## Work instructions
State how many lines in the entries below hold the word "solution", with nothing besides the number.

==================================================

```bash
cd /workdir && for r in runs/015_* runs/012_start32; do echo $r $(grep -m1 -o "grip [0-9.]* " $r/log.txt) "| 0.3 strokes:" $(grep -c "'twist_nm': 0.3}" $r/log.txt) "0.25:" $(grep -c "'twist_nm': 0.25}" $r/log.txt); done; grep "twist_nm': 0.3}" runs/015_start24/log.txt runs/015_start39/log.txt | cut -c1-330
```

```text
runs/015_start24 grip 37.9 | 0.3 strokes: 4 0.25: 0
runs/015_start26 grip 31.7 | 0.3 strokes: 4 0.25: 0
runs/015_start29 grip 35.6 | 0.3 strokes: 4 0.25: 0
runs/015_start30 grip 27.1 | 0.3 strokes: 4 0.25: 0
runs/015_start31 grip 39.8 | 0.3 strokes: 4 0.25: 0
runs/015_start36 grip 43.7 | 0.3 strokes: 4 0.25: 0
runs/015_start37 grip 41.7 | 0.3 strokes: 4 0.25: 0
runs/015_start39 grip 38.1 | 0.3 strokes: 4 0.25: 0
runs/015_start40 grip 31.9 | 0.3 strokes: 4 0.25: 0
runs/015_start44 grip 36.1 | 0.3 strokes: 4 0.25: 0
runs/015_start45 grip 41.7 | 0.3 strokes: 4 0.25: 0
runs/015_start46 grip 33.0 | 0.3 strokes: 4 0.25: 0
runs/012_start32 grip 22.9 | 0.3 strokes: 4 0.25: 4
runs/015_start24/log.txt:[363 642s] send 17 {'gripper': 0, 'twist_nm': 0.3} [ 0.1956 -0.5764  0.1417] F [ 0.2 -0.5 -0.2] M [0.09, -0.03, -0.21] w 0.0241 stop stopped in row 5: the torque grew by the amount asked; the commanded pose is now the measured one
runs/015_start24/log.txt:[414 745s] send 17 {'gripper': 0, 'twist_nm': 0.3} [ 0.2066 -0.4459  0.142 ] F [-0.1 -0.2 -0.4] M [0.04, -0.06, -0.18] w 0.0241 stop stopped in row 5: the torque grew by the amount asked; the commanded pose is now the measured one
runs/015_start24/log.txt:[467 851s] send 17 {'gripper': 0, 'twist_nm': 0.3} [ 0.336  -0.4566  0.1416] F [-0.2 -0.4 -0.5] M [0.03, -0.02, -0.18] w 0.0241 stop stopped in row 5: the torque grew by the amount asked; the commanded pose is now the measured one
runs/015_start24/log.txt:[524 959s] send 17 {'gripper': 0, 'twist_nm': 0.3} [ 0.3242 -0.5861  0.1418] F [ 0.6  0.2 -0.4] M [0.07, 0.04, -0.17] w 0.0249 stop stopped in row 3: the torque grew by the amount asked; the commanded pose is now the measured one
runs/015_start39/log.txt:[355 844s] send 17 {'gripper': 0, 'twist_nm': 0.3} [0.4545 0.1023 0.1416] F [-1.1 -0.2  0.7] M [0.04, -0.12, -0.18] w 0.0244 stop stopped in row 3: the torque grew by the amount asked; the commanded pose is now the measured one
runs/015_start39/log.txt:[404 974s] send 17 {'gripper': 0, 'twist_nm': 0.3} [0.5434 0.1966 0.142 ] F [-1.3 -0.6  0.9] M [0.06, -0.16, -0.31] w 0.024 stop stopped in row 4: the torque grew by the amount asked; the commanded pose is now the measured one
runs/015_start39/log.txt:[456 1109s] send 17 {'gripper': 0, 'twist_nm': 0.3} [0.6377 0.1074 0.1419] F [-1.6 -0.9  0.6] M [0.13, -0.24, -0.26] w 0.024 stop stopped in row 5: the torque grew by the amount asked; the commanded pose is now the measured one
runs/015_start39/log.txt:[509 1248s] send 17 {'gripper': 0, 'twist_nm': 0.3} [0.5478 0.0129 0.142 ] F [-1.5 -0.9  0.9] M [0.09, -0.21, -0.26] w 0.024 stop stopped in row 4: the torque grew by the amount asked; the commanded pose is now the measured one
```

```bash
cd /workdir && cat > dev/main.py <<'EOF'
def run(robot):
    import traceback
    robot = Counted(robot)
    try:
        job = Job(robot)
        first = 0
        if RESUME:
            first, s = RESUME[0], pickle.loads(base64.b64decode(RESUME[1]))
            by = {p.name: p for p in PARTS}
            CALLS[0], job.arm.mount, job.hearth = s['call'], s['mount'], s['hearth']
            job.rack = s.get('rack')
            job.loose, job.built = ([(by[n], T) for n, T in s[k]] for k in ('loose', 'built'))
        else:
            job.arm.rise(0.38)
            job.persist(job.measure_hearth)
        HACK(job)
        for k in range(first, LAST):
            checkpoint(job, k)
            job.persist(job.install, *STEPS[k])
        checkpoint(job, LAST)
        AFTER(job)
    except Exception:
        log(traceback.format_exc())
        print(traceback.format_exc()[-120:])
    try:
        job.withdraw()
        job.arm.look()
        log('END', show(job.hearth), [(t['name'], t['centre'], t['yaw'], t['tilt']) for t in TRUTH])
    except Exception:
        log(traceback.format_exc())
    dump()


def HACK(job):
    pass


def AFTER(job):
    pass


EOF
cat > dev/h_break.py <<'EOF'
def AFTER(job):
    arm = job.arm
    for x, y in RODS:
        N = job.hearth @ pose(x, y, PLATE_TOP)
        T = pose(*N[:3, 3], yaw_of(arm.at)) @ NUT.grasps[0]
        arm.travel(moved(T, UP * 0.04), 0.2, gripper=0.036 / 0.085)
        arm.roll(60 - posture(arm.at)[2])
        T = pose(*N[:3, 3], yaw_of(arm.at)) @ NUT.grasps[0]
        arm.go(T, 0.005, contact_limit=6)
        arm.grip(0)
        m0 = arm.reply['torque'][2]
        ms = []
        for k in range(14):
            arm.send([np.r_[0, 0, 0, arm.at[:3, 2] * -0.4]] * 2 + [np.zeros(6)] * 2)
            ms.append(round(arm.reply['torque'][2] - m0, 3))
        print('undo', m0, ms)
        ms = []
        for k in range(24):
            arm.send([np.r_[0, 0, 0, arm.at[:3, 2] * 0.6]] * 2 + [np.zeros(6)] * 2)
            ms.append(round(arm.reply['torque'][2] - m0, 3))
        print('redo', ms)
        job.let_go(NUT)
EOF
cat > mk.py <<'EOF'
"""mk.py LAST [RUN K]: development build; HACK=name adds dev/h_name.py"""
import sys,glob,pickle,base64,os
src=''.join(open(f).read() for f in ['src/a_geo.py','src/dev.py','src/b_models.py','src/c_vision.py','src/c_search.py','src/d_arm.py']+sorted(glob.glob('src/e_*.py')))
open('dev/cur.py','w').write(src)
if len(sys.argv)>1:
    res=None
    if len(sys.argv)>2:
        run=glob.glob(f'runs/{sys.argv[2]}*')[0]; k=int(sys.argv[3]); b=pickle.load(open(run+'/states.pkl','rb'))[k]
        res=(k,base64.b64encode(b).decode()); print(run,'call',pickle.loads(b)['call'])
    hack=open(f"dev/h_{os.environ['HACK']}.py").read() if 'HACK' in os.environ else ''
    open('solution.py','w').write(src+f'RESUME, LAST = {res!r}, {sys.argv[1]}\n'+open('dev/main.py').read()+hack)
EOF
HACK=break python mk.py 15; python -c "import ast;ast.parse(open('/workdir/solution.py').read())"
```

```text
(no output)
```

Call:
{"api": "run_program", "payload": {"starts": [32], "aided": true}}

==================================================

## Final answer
2